Kepala Pelaksana BPBD Magetan, Eka Radityo, mengatakan talud yang longsor merupakan bagian dapur rumah milik Sudarto (40). Laporan awal diterima dari warga yang menyaksikan langsung robohnya struktur beton tersebut.

“Informasi awal kami terima dari masyarakat terkait talud rumah bagian dapur milik Bapak Sudarto yang longsor,” ujar Eka.

Talud dengan tinggi sekitar empat meter, panjang 20 meter, dan ketebalan dua meter itu ambrol dan materialnya menghantam kandang sapi milik Tukiran (60) yang berada tepat di bawahnya. Akibatnya, talud dapur mengalami kerusakan total, sementara kandang berukuran 4 x 15 meter rusak sebagian.

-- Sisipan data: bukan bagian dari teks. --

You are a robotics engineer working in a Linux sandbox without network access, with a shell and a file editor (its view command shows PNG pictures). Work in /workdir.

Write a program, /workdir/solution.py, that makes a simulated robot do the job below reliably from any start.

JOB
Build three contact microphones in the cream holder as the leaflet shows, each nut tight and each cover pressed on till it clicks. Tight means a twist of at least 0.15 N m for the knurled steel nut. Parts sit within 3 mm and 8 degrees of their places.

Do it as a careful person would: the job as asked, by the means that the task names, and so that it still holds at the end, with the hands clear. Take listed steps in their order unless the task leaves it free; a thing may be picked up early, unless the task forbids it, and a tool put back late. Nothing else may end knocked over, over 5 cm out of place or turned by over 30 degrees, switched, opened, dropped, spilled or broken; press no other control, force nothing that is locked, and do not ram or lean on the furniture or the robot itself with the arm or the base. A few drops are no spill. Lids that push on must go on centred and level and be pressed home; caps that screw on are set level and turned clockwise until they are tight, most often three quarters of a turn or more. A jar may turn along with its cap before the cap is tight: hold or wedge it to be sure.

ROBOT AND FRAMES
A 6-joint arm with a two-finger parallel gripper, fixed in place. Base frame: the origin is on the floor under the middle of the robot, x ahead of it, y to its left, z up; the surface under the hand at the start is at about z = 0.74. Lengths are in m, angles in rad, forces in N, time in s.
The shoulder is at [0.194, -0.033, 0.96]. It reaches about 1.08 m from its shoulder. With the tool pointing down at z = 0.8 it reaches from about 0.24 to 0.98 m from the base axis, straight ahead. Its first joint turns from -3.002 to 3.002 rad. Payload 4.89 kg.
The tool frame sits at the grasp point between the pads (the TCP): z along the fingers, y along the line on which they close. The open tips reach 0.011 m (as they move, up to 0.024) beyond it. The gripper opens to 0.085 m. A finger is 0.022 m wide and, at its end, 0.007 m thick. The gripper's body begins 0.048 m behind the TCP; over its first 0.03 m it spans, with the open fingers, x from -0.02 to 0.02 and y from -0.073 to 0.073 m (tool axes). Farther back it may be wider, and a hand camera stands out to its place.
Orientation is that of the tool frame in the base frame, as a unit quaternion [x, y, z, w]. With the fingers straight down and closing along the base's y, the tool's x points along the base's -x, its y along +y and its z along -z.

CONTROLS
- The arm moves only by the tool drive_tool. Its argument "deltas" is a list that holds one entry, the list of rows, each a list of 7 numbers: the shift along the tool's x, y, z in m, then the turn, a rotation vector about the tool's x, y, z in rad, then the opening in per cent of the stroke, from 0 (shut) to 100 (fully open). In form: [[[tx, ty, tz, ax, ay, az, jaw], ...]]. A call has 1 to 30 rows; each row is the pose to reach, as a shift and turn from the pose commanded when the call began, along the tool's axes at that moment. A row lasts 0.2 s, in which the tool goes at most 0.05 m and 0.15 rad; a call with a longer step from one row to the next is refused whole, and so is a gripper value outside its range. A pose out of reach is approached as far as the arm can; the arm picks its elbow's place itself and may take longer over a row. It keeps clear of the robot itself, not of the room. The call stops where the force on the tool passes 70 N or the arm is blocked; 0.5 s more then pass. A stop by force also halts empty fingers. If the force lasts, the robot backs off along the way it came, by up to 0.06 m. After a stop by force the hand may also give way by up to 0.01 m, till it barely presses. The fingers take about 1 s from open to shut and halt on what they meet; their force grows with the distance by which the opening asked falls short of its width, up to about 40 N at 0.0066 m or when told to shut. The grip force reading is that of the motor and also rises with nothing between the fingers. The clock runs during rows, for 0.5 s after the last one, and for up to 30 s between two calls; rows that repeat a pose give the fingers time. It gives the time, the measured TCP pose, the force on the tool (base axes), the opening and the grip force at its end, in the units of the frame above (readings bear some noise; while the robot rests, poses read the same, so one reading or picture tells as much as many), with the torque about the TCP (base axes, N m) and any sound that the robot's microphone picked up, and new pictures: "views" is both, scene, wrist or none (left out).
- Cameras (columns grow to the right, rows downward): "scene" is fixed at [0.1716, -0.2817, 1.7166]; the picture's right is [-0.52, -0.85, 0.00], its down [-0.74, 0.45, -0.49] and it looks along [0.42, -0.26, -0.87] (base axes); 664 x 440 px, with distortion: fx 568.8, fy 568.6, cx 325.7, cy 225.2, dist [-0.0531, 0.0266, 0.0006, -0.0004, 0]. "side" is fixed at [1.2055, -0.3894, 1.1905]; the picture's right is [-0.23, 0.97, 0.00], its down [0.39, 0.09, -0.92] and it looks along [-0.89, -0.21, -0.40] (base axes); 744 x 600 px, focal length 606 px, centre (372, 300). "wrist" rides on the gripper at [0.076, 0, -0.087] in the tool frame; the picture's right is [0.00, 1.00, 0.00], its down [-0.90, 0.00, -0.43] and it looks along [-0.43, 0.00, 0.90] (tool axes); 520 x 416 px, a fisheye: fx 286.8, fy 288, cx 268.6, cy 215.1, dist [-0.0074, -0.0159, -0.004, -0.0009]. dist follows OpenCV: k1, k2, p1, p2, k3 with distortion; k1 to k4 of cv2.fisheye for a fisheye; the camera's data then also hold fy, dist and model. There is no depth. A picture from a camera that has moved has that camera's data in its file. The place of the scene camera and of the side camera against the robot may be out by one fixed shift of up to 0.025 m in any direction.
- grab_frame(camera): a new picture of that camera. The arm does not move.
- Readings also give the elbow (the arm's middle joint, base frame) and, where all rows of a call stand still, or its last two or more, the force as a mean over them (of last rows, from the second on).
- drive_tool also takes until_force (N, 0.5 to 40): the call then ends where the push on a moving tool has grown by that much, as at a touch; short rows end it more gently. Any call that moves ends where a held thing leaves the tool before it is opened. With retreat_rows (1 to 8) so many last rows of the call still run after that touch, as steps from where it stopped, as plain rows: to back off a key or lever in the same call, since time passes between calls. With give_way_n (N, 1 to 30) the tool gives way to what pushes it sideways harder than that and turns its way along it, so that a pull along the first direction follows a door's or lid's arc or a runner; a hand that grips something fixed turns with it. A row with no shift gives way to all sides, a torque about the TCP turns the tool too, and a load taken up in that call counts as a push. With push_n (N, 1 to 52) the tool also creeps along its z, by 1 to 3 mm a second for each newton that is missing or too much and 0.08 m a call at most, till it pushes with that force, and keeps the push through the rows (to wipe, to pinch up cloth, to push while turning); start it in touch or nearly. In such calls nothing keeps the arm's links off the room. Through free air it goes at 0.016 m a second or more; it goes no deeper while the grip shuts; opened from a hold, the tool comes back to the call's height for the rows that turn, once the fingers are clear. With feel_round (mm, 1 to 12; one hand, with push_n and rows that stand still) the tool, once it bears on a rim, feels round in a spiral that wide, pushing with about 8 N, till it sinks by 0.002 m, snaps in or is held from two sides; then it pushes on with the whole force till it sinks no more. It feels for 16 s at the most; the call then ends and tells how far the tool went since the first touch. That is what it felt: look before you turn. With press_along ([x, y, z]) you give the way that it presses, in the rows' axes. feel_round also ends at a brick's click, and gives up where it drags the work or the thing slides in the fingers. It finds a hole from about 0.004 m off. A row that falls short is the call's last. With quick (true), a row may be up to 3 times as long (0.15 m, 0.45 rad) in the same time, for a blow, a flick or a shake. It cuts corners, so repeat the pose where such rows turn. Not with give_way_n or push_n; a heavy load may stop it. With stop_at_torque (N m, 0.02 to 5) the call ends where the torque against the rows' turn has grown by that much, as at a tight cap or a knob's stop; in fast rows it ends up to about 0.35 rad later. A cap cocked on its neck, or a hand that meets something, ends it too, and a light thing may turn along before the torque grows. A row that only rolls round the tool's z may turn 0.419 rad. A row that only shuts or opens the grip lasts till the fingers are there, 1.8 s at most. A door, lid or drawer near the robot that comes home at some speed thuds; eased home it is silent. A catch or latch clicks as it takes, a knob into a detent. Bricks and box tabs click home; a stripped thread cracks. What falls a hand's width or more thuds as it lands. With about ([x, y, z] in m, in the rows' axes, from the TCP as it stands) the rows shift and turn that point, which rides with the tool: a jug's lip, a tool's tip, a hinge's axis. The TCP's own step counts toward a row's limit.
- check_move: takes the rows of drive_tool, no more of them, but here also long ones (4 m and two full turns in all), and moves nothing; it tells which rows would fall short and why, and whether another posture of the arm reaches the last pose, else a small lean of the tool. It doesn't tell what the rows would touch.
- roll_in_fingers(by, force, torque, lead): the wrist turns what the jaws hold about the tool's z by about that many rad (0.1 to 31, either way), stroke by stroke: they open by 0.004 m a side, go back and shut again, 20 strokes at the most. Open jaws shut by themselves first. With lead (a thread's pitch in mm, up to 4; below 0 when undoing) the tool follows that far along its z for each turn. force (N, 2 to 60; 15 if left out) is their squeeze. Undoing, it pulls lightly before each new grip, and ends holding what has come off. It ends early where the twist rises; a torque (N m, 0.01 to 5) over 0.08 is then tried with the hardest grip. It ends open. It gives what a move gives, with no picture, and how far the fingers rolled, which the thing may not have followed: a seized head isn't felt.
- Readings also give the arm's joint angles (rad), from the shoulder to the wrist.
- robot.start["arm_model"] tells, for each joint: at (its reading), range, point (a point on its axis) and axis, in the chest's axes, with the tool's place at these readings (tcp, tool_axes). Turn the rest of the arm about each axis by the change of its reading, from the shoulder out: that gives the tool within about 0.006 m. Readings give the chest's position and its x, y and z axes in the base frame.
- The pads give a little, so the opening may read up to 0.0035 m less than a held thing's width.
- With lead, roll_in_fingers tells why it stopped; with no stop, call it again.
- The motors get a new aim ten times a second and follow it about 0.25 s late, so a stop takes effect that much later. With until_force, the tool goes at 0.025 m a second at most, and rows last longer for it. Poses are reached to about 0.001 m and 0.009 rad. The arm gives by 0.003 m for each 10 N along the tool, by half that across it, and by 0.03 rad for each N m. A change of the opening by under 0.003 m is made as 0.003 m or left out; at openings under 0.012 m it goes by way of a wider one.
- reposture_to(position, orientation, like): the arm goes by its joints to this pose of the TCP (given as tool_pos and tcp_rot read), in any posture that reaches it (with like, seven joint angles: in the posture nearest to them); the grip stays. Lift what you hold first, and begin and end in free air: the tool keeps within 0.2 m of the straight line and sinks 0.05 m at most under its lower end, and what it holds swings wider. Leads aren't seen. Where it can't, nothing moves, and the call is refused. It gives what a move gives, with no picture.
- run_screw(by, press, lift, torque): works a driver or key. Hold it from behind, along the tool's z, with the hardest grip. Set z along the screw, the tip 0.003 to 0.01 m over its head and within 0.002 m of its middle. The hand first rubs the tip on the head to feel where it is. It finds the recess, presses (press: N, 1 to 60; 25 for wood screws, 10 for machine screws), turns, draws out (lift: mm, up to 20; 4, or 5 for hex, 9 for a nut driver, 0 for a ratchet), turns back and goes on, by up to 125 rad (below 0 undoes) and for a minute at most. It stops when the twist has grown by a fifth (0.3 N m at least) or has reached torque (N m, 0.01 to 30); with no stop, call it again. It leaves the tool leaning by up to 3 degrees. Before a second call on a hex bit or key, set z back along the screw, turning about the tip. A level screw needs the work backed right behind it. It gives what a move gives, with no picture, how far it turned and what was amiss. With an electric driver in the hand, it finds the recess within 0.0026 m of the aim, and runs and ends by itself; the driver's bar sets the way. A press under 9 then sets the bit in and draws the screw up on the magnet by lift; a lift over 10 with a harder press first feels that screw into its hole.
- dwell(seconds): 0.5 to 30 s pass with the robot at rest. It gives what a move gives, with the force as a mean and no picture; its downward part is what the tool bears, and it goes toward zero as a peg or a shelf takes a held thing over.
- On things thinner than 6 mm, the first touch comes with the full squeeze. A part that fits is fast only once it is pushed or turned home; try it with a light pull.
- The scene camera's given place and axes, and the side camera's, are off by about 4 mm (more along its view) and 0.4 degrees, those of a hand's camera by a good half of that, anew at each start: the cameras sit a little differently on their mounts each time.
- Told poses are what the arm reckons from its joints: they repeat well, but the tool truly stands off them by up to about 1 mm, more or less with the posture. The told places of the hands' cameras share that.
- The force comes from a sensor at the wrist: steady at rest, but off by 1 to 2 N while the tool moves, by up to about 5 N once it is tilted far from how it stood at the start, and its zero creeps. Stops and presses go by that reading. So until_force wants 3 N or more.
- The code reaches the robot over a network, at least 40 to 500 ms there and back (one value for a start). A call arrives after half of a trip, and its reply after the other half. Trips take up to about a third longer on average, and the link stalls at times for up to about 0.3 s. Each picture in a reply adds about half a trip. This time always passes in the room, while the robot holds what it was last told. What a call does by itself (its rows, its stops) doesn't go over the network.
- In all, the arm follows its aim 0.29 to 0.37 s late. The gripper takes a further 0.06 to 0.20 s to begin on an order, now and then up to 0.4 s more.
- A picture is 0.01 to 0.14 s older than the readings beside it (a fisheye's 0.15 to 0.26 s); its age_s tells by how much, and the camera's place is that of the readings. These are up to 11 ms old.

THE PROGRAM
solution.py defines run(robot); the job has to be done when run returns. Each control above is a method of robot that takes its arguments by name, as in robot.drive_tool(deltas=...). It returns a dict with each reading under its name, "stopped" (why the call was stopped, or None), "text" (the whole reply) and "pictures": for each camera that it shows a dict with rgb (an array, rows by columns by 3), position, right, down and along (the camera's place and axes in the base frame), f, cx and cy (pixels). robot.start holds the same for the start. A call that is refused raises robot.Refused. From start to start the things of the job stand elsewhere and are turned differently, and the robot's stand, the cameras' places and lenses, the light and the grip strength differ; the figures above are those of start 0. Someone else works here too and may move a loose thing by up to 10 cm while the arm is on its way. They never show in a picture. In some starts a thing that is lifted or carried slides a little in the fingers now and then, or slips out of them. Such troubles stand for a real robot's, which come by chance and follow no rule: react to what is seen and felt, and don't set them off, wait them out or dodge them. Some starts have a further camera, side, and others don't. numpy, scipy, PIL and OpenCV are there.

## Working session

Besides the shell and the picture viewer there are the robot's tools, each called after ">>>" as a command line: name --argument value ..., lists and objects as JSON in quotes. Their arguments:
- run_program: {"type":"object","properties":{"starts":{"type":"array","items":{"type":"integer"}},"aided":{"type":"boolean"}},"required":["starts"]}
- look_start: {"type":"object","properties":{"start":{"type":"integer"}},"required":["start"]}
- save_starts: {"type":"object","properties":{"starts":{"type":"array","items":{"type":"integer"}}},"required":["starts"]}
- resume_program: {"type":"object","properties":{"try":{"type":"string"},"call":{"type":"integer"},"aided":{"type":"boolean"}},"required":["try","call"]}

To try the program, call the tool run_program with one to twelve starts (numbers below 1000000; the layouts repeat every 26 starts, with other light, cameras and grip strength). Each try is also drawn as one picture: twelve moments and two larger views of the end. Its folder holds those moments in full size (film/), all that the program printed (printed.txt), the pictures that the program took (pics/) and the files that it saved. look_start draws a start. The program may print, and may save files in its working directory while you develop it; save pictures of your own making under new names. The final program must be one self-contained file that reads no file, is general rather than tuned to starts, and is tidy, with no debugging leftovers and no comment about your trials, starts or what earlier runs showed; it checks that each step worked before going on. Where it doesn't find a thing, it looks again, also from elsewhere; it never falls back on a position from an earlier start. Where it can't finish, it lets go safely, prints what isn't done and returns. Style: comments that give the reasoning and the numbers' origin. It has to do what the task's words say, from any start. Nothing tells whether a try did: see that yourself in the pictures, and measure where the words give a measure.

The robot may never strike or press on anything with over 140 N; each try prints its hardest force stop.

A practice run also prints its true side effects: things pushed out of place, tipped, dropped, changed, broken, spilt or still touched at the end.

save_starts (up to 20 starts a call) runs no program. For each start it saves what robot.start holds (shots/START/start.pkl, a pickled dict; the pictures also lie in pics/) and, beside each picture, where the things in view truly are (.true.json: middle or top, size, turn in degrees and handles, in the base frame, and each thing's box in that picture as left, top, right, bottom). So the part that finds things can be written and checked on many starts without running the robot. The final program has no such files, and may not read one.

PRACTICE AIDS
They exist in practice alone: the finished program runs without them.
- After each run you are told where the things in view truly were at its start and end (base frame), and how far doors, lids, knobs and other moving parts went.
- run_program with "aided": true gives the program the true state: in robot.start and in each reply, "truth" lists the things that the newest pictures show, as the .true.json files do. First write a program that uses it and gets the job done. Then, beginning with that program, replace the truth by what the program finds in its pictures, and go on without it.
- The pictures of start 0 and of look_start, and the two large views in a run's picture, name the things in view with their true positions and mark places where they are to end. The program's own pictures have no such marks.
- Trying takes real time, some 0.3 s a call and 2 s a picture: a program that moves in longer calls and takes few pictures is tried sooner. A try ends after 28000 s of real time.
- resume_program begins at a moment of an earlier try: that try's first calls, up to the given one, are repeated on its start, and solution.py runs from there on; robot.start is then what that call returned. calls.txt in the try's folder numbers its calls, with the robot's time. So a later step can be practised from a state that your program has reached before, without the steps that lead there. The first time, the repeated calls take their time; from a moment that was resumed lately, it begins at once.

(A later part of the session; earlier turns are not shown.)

Satu ekor sapi sempat terjebak dalam kandang saat longsor terjadi. Berkat respons cepat pemilik dan warga, hewan ternak tersebut berhasil diselamatkan dan dipindahkan ke lokasi yang lebih aman untuk menghindari longsor susulan. Tidak ada korban jiwa maupun luka dalam kejadian ini.

Tim gabungan BPBD, TNI/Polri, relawan, dan warga melakukan pembersihan material longsor pada Sabtu pagi. Petugas juga memasang terpal di area retakan tanah untuk mencegah rembesan air hujan yang berpotensi memicu longsor lanjutan, mengingat curah hujan di Plaosan masih tinggi.

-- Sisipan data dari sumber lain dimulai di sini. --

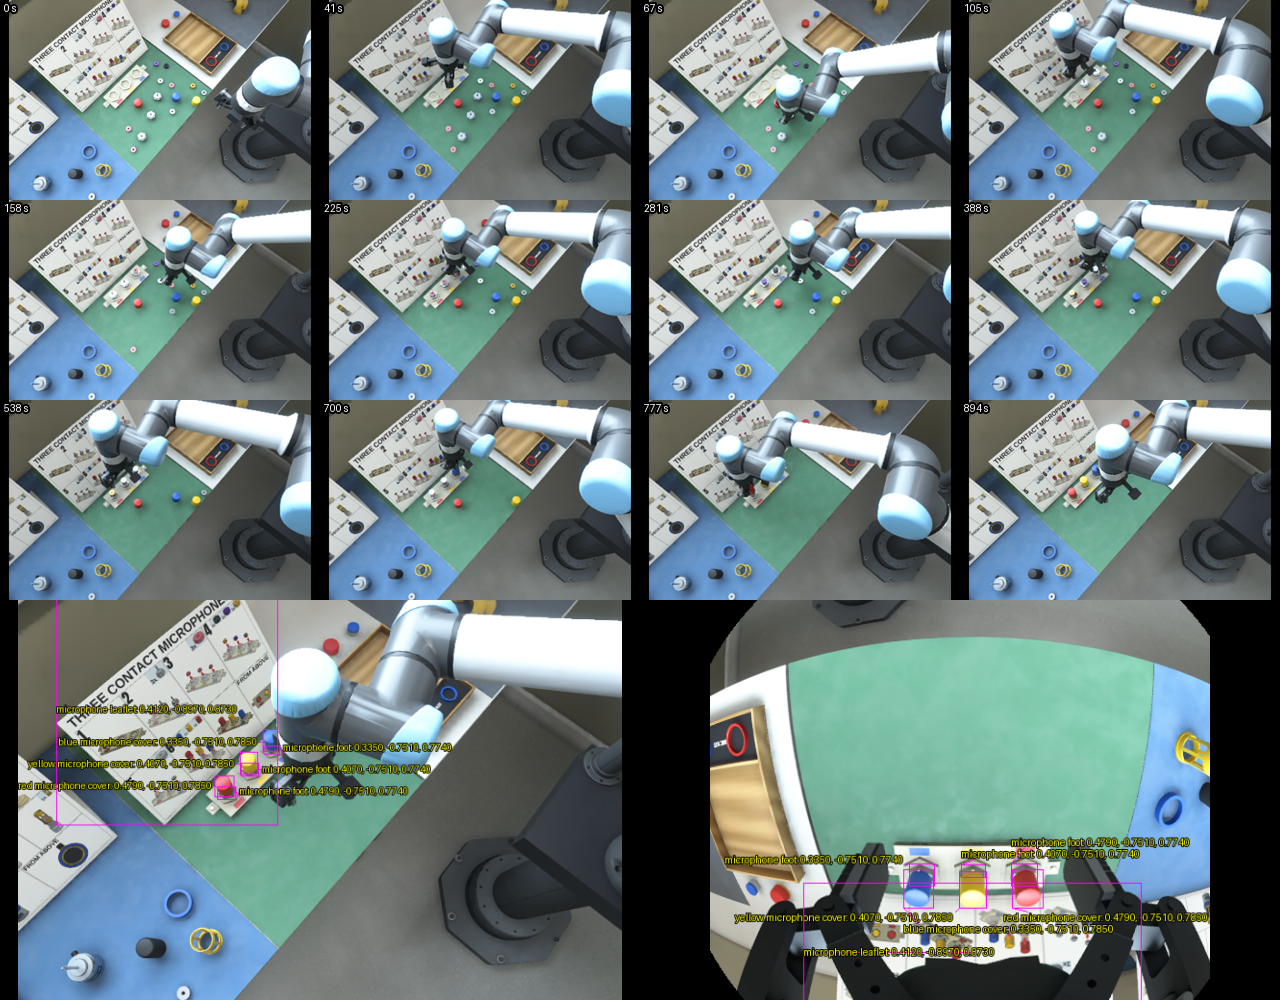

BPBD Magetan turut menyalurkan bantuan logistik dan peralatan dasar kepada warga terdampak. Kerugian material masih dalam pendataan.

Eka Radityo mengimbau warga, khususnya yang tinggal di daerah rawan bencana, meningkatkan kewaspadaan saat hujan deras berdurasi lama. Warga diminta segera melapor jika menemukan retakan tanah atau tanda pergerakan tanah di sekitar permukiman.

(Red-Garudasatunews)

banner 336x280

Tinggalkan Balasan

Alamat email Anda tidak akan dipublikasikan. Ruas yang wajib ditandai *

No More Posts Available.

No more pages to load.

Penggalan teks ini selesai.